Find the number of possible combinations for a license plate in the format: [0-9][0-9][A-Z][A-Z][A-Z] Answer: 10*10*26*26*26

I know that using C(13,2)[...]/C(52,5) is the appropriate way of determining the probability of a full house. I found a strange outcome using the license plate method though, so please humor me.

The license plate method I used, which assumes the probability of a full house is equal to the probability of a pair * the probability of three of a kind.

[1 * (3/51)] * [1 * (3/50) * (2/49)]

In English:

Deal one card. To create a pair, the next card must be one of the 3 remaining with the same denomination.

Deal another card.
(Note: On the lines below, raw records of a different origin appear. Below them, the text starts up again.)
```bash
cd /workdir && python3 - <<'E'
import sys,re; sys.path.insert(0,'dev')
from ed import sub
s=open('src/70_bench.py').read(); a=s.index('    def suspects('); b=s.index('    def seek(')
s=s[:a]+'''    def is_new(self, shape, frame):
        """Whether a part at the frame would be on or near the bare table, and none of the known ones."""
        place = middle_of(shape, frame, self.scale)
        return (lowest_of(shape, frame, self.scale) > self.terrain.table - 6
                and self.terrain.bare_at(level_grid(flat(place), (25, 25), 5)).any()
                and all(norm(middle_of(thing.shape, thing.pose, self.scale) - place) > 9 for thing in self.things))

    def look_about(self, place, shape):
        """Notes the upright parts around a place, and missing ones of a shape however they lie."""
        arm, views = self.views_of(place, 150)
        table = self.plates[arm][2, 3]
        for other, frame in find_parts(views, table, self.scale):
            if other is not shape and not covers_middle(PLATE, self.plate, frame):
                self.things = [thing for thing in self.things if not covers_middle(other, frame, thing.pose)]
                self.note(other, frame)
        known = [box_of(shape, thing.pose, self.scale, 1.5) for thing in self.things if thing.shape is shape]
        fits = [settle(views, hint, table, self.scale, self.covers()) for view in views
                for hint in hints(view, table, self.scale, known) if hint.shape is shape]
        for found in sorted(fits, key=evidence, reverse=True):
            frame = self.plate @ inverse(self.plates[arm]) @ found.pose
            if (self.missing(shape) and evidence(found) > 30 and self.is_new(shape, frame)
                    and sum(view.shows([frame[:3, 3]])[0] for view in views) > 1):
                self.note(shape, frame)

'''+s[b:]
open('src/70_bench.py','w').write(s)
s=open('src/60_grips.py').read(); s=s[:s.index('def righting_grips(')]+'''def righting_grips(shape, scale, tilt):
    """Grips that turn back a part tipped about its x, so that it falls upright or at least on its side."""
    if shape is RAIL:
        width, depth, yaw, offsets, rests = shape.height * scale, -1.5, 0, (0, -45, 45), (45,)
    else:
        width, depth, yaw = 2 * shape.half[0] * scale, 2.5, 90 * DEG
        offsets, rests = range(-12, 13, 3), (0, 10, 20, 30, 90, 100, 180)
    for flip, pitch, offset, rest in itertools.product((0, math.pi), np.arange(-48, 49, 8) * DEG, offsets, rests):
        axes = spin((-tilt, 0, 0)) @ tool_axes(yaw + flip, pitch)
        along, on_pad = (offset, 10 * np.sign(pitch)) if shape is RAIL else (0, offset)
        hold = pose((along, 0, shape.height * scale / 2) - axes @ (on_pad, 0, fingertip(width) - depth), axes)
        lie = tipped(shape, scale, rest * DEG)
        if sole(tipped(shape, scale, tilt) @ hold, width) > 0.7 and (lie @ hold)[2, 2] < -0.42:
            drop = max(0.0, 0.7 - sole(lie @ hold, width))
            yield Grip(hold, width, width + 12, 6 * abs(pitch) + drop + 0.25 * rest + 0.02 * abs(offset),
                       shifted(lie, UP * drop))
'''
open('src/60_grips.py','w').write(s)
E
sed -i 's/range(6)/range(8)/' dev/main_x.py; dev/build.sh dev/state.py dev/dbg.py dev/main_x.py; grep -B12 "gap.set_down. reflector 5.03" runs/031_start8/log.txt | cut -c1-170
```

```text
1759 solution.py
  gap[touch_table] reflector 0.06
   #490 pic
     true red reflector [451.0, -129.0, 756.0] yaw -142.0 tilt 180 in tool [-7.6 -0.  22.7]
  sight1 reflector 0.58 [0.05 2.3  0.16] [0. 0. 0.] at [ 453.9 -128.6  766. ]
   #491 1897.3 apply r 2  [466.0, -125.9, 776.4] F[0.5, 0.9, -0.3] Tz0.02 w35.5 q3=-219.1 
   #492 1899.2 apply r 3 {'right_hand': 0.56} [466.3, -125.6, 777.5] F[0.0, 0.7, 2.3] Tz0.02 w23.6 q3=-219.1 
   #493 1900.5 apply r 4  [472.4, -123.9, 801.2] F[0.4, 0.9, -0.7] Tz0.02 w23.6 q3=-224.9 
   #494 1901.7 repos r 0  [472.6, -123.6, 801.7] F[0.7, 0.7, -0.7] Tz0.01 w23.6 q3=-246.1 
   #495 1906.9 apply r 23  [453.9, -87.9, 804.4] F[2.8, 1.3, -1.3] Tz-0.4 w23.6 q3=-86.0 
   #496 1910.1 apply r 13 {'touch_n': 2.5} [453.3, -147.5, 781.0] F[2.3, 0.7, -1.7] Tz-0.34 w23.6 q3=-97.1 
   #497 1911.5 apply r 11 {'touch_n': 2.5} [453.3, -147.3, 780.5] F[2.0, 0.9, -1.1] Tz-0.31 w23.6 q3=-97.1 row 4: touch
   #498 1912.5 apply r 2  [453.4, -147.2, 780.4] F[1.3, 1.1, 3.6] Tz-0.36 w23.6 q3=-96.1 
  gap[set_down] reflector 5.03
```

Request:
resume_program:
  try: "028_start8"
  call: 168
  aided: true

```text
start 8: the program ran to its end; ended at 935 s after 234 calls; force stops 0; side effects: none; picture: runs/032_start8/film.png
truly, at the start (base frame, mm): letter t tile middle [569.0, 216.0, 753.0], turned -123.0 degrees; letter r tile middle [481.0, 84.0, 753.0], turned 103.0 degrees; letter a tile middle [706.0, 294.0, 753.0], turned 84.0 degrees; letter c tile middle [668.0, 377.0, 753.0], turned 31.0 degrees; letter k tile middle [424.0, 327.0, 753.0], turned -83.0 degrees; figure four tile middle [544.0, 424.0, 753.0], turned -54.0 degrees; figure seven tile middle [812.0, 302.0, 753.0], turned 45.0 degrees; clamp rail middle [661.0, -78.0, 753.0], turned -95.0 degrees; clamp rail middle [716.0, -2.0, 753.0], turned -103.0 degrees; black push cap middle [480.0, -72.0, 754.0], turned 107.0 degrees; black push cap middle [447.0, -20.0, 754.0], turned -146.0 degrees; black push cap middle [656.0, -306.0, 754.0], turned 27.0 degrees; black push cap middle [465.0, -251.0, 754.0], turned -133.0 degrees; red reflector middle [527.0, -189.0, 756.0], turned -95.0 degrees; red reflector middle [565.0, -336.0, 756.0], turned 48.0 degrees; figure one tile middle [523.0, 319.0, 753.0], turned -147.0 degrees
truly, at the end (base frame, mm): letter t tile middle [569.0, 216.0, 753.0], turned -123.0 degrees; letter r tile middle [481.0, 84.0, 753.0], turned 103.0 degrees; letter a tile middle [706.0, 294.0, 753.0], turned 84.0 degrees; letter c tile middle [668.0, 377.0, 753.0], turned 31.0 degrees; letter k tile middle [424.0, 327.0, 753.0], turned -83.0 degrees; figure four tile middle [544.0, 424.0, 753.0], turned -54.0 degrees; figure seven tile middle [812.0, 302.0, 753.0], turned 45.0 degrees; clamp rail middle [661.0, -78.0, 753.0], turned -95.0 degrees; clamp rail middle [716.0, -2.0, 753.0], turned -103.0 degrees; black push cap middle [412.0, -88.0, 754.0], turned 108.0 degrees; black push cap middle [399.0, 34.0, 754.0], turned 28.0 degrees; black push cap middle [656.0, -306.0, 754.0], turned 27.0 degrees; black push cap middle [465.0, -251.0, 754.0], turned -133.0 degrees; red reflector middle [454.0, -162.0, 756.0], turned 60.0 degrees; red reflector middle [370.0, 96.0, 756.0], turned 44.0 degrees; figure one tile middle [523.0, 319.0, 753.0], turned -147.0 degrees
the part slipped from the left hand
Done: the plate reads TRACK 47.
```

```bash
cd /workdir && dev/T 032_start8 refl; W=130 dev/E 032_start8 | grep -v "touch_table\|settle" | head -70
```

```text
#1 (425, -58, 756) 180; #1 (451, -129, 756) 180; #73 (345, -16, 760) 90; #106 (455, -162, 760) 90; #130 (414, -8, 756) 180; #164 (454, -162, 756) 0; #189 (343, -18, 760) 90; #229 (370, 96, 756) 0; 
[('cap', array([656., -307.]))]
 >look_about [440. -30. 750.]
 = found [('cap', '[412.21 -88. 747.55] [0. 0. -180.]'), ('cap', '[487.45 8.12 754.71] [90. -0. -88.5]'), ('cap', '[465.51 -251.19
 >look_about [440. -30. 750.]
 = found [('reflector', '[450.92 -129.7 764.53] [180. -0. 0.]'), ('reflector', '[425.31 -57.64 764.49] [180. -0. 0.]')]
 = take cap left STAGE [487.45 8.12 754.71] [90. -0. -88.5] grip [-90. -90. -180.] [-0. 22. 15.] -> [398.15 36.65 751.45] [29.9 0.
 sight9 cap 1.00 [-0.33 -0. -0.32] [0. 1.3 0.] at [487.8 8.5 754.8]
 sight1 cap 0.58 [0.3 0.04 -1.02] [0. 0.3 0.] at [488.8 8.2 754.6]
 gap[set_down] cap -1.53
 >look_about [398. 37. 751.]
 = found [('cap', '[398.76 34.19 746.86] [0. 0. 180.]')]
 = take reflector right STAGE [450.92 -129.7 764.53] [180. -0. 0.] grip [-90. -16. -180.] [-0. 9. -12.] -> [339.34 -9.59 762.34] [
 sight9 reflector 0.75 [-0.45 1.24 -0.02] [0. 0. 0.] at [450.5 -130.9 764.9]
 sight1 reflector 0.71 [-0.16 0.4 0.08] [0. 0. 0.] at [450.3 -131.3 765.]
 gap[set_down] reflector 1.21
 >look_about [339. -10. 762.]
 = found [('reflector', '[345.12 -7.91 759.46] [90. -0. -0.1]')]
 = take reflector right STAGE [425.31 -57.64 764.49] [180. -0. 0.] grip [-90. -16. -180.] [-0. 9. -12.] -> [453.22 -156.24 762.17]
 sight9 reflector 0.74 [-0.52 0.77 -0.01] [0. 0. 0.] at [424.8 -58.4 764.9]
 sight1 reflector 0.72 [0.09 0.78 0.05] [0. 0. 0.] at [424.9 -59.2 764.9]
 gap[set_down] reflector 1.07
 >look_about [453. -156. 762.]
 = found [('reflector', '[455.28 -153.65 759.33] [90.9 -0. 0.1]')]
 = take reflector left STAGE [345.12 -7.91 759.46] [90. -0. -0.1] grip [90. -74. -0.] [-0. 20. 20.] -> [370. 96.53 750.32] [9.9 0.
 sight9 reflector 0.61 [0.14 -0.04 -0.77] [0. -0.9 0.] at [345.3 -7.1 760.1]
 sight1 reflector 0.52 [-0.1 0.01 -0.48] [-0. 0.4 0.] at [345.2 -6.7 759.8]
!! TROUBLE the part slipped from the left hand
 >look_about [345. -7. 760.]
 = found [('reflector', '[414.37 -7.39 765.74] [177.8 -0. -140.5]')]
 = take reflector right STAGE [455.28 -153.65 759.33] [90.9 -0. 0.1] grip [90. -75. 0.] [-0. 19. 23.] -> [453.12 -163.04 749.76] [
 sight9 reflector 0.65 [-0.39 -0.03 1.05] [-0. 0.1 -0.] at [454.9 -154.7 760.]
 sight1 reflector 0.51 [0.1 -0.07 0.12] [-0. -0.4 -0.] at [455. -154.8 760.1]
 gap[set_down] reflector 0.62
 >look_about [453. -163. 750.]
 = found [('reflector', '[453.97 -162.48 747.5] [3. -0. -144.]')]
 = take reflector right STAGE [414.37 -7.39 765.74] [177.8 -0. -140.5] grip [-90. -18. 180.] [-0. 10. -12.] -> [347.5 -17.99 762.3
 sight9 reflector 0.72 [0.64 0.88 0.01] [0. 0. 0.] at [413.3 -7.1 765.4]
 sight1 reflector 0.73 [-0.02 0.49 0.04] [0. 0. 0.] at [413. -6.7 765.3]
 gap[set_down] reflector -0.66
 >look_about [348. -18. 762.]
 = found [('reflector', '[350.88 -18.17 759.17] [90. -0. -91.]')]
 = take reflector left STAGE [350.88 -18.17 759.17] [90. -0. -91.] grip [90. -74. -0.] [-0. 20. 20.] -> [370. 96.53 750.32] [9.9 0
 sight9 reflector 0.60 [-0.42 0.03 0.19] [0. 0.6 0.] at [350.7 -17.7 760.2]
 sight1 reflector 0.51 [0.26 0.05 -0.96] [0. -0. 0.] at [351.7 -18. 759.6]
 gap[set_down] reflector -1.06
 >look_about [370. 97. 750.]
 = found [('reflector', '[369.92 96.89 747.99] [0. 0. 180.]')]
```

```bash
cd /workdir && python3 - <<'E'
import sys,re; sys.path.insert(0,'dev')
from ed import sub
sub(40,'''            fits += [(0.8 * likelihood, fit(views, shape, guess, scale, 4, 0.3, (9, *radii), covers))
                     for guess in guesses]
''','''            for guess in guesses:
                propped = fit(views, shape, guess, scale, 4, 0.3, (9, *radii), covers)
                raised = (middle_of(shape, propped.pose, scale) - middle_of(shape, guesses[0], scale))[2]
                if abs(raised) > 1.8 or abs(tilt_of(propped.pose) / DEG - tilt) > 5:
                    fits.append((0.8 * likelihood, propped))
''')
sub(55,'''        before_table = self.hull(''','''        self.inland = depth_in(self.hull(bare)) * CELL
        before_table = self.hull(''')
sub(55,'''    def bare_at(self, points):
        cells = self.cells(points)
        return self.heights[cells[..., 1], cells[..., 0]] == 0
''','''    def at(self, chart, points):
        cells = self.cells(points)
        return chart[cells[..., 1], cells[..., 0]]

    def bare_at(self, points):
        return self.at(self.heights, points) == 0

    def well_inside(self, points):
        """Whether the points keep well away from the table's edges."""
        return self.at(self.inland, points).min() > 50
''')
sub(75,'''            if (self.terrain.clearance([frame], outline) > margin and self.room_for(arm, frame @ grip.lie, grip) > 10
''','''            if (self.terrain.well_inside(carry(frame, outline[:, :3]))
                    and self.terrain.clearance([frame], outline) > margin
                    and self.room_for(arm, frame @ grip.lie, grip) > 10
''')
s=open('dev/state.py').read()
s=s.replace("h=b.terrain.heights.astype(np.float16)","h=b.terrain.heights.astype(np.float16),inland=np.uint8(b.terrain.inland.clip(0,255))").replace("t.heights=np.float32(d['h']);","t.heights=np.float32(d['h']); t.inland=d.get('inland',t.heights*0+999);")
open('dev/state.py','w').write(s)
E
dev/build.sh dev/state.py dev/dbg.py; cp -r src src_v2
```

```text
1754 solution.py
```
To create three of a kind, the next card must be one of the remaining 3 with the same denomination, and the final card must be one of the remaining 2 with the same denomination.

That produces: 0.00014405762304922

The correct answer: (3744/2598960) = 0.0014405762304922

My incorrect license plate method result is exactly one order of magnitude less than the correct answer. It's actually 10x more likely to get a full house.

My questions:

  • Is it possible to calculate the probability of a full house using the license plate method, and if so, how?
  • Is the results being off by exactly an order of magnitude a coincidence, and if not what is the correlation?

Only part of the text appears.